The median asking rent in the U.S. fell 0.4% to $1,937 in March from a year earlier — the first annual drop since the Covid-19 pandemic hit in March 2020 — as the still-high cost of living and increased economic uncertainty hampered rental demand, according to a recent Redfin (RDFN) report.
“Rents are falling, but it feels more like they’re just returning to normal, which is healthy to some degree,” said Dan Close, a Chicago-based Redfin real estate agent. March’s median asking rent in the state was 9.2% below the year-ago mark.
The overall slump in U.S. rents largely stemmed from a supply glut resulting from the pandemic homebuilding boom. And with rental vacancies on the rise, landlords have been reducing rent and offering concessions.
Meantime, the median asking rent didn’t budge M/M in March, remaining 19.9% higher than it was at the onset of the pandemic. At the same time, wages increased at roughly the same pace.
During the pandemic, some “tried to sell but didn’t get a satisfactory offer due to slowing homebuyer demand, Close added. “Now we have a lot of rental supply, which is bringing prices down because renters have more options.”
The metro areas that saw the biggest rent declines featured Austin, Texas (-11%), Chicago, Illinois (-9.2%), and New Orleans, Louisiana (-3%). By contrast, Raleigh, North Carolina (+16.6%), Cleveland, Ohio (+15.3%), and Charlotte, North Carolina (+13%), were among metro areas logging the largest rent gains.
A big part of the reason why consumer price inflation remains stubbornly high is — you guessed it — rent, which generally lags home prices. While headline CPI slowed a full percentage point to 5.0% Y/Y in March, core CPI, which strips out volatile food and energy prices, accelerated to 5.6% from 5.5% in February.

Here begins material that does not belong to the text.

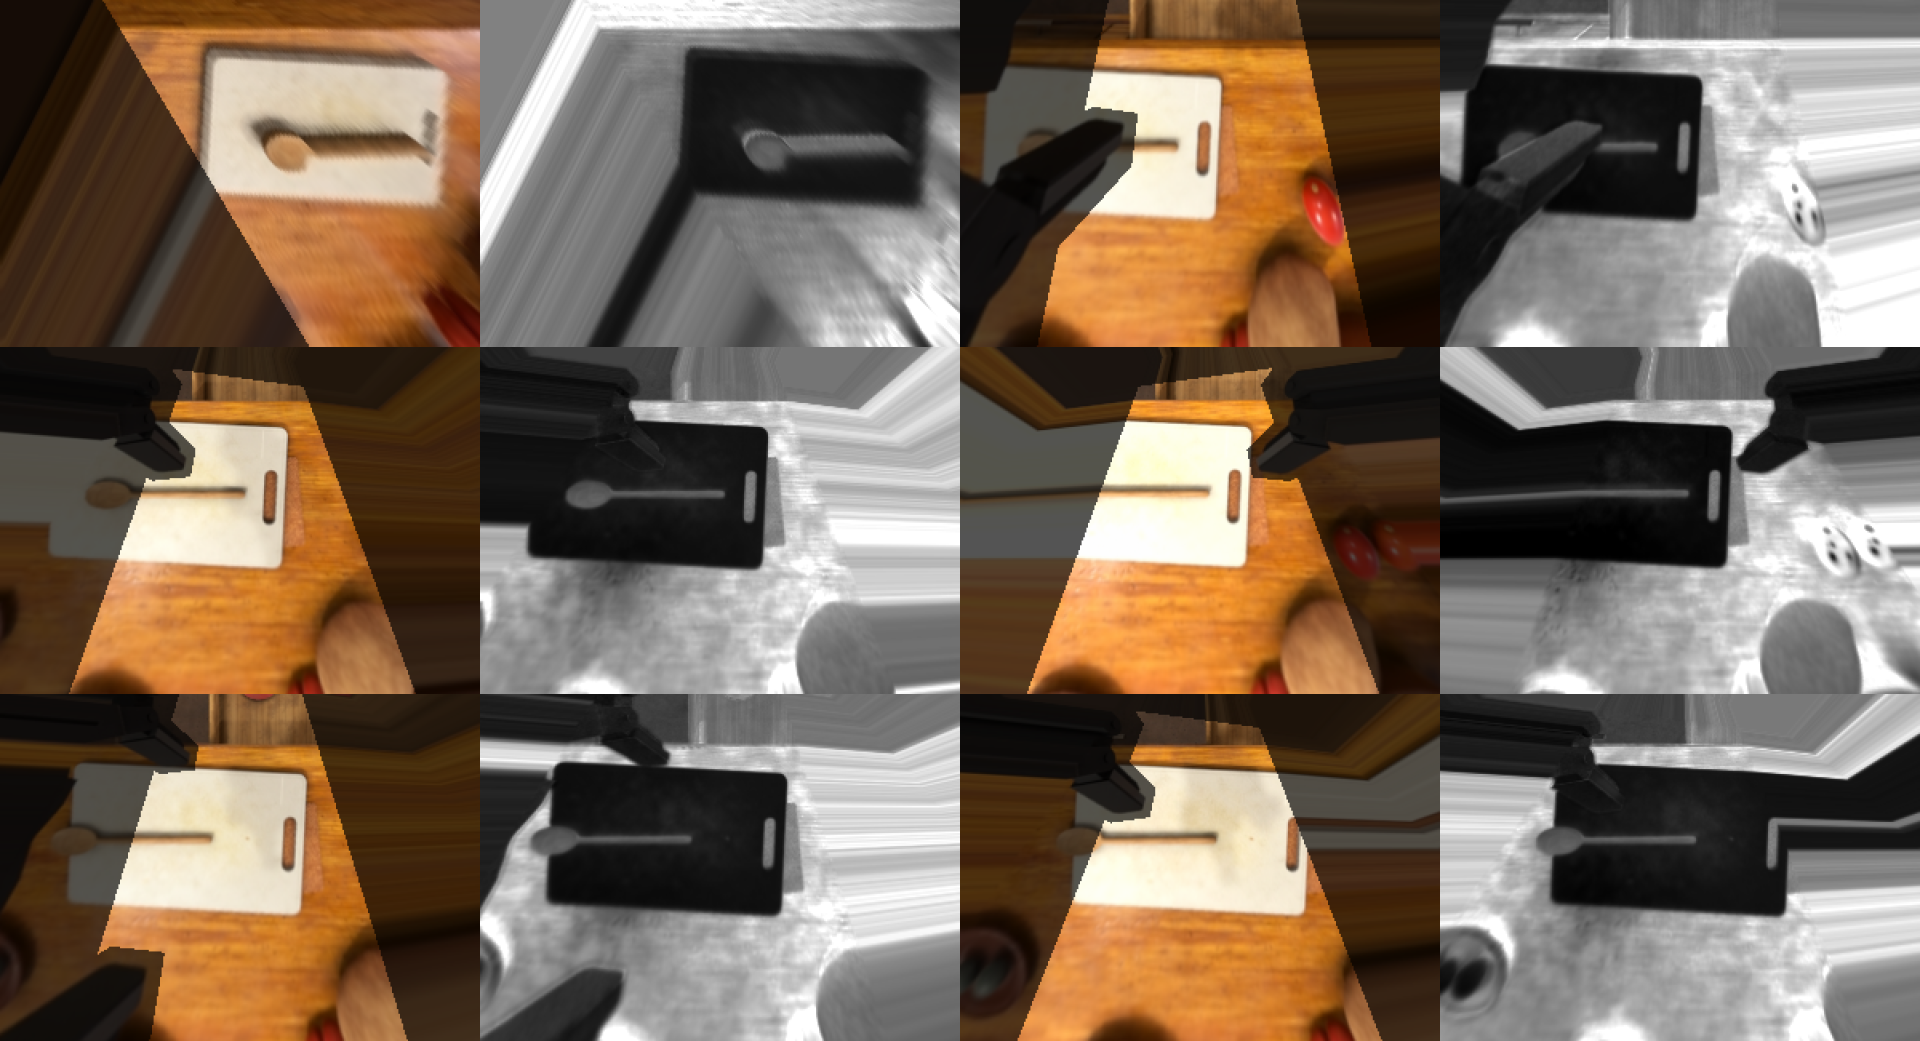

But things appear poised to improve on the core front as rent inflation starts to retreat. Odeta Kushi, deputy chief economist at First American Family of Companies, took to Twitter saying “both owners’ equivalent rent (OER) and primary rent, (~41% of Core CPI), rose 0.5% after bouncing between monthly increases of 0.6%-0.8% for approximately a year. More shelter inflation deceleration to come.”
“Shelter inflation deceleration will drag the overall CPI lower in the coming months, demand growth appears to be slowing & so does wage growth,” Kushi added in a follow-up tweet.
For the week ended April 13, the 30-year fixed-rate mortgage averaged 6.27%, down slightly from the 6.28% mark in the week prior and up from 5.0% a year before.